I arrived at the lip of the canyon shortly after dawn and about a mile below the temple’s entrance. Yellow clay turned the river into a thick golden snake slithering ever eastward to the sea. As I worked my way carefully westward, the gentle rush of the water fifty yards below me slowly blurred into the deeper roar of the waterfall that lay just to the west of the hidden door to the temple.

The Smoldering Flame had written the plan of the temple into my mind in a series of intensely detailed pictures, very much in the way Namara used to brief us before a mission. It was a painful reminder of all that I had lost. I needed to slip past three guard posts on my way upriver, and it took me well over an hour to travel that one short mile.

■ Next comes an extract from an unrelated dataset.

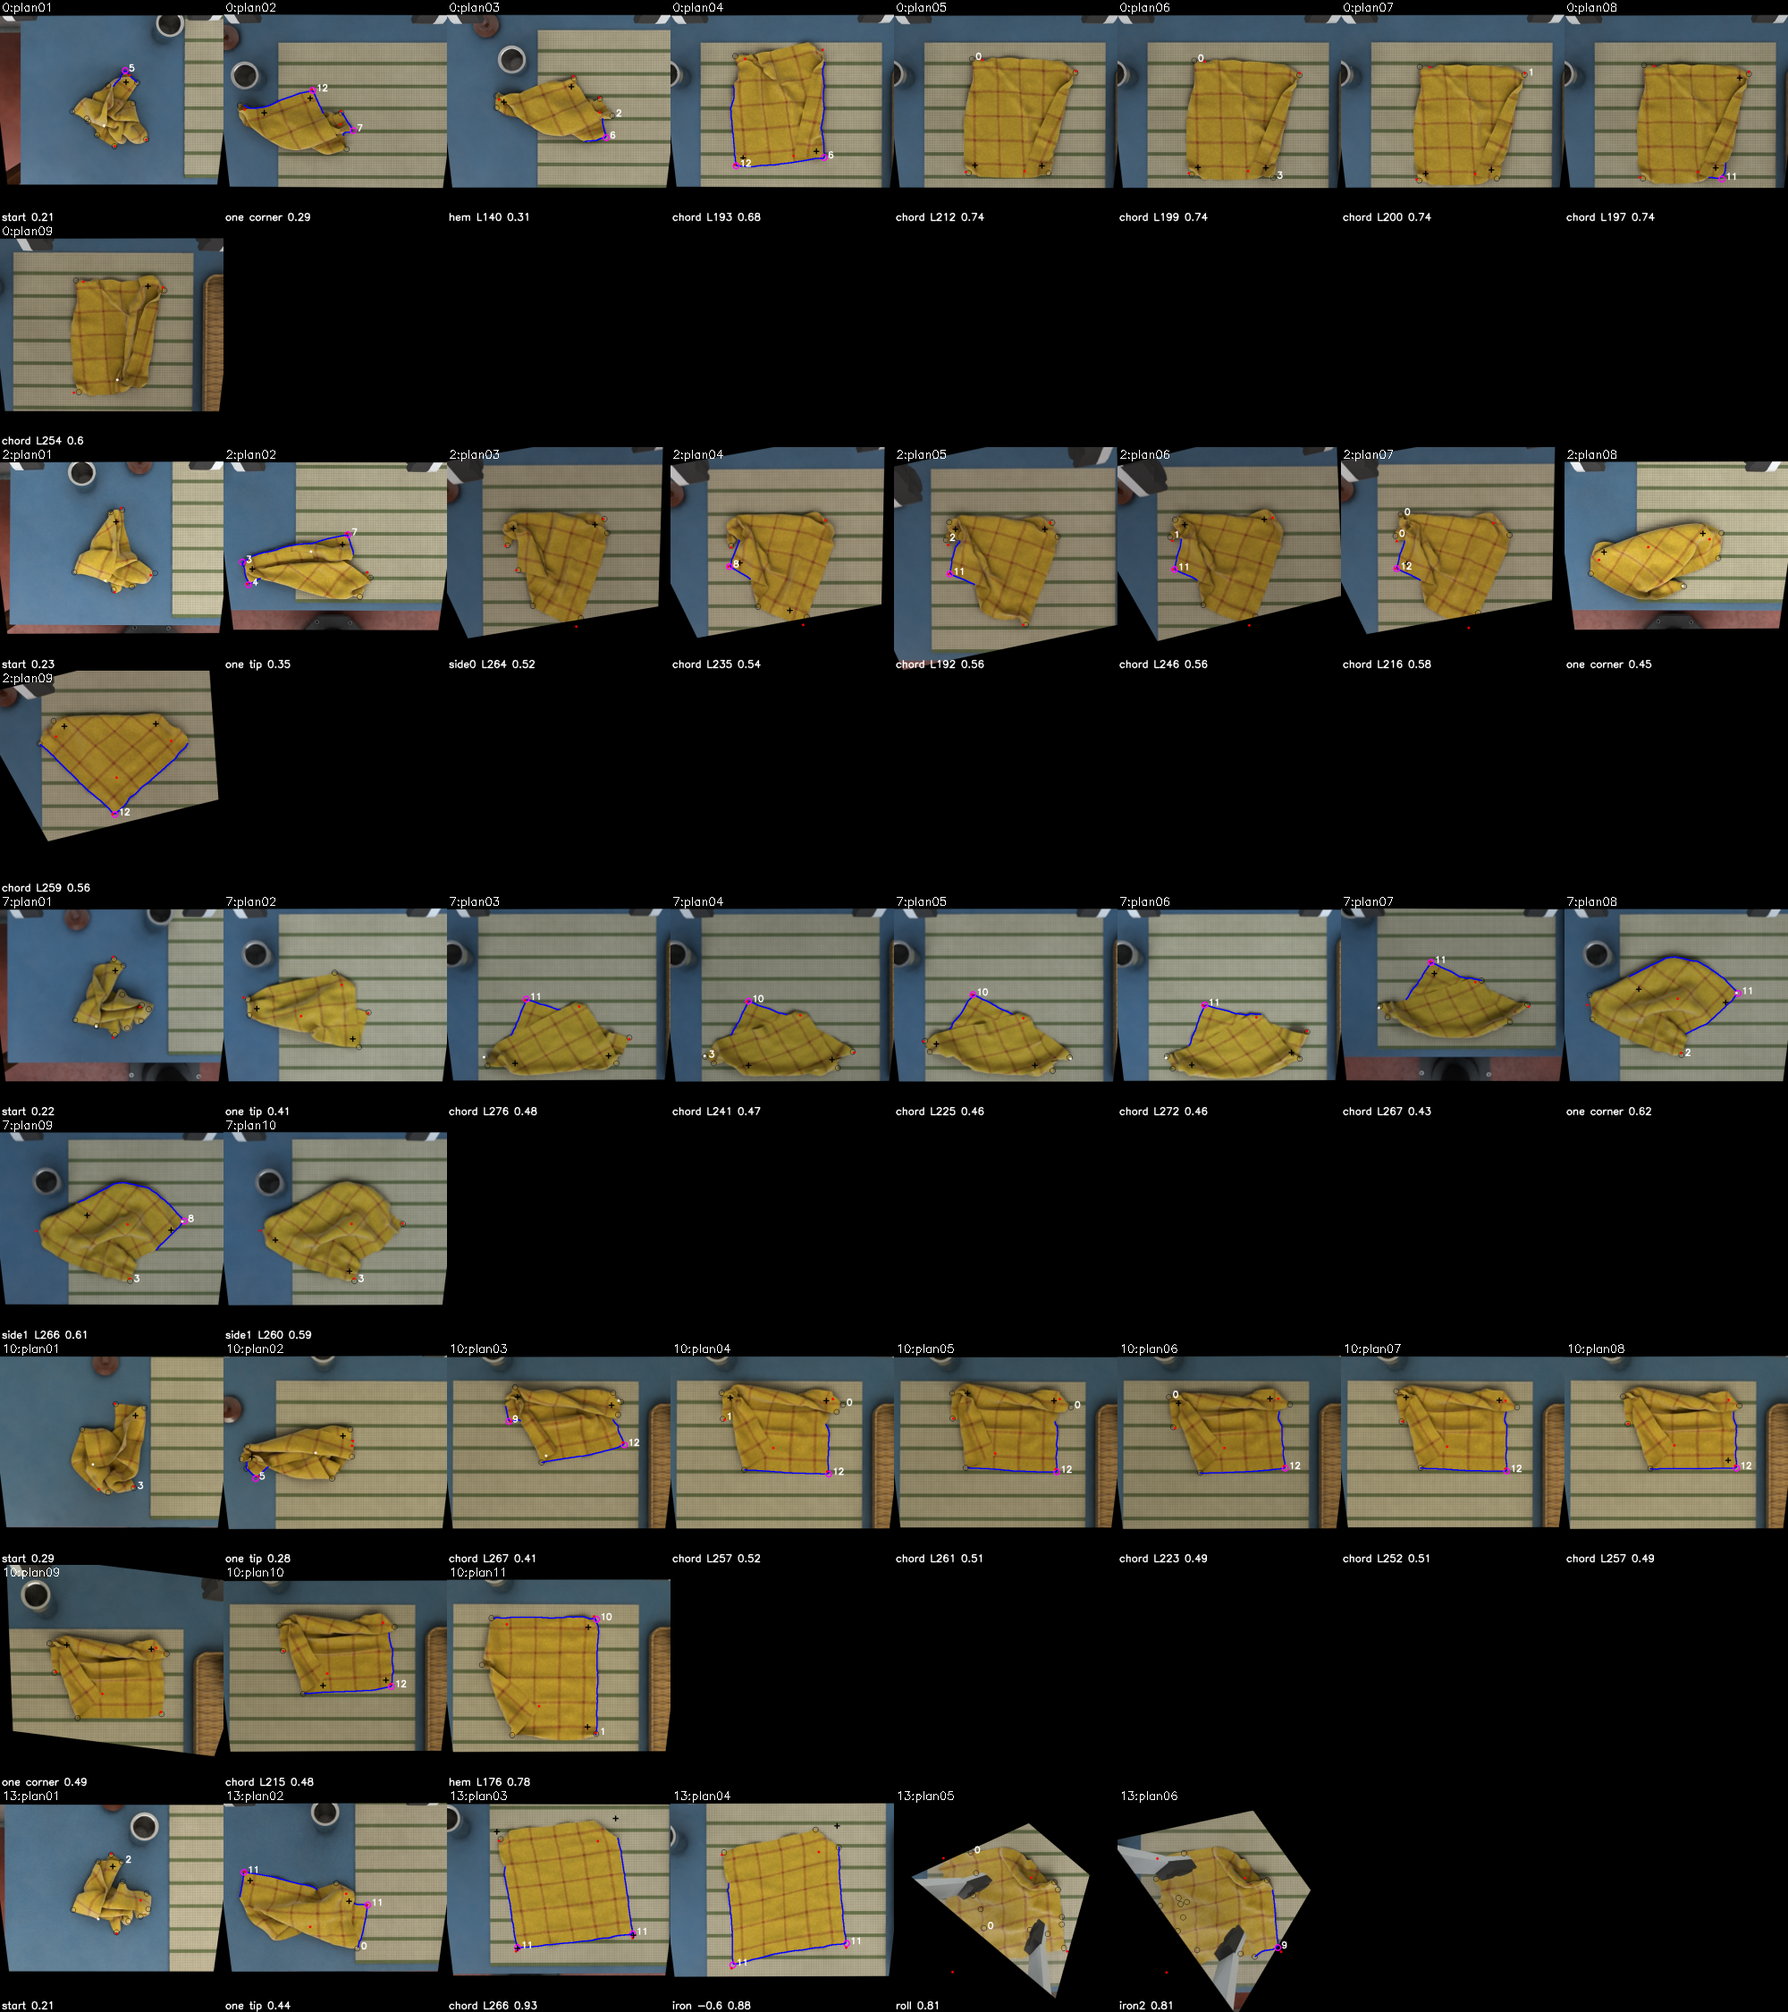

The last of the three stood on a concealed platform high up in an enormous arimandro tree barely fifty feet from the hidden entrance. I crawled another ten yards before slipping in under some sort of low and thorny evergreen that reminded me of a juniper. It had a fair view of the falls—though I couldn’t actually see the crack in the canyon wall where the door lay hidden—and provided a thick patch of shade.

Wake up, my friend.
I reached into my trick bag and pulled out a handful of raisins and nuts.

Are we there yet?
asked Triss.

As close as we’re going to get this side of sunset.
I filled him in on the details of our immediate situation while I ate a cold breakfast.

Can you see the smoke from the temple?

No, not even knowing exactly where to look.
Another reason the cultists had chosen this particular site was the waterfall. By piping the smoke from the god’s altar fires out behind the waterfall, they were able to hide what little came through the water in the mist.
Very neat work.

Now we wait.

Now we wait. Are you up to holding the shroud? I’d love to catch a few hours’ sleep.
It was day, and a bright one, but the thick brush kept out the worst of it.

I think so. At least until the hour before the sun is highest. The days are longer and brighter here than anywhere on our side of the wall, but it’s cooler, too. Strange magic, that. I wonder what drives it.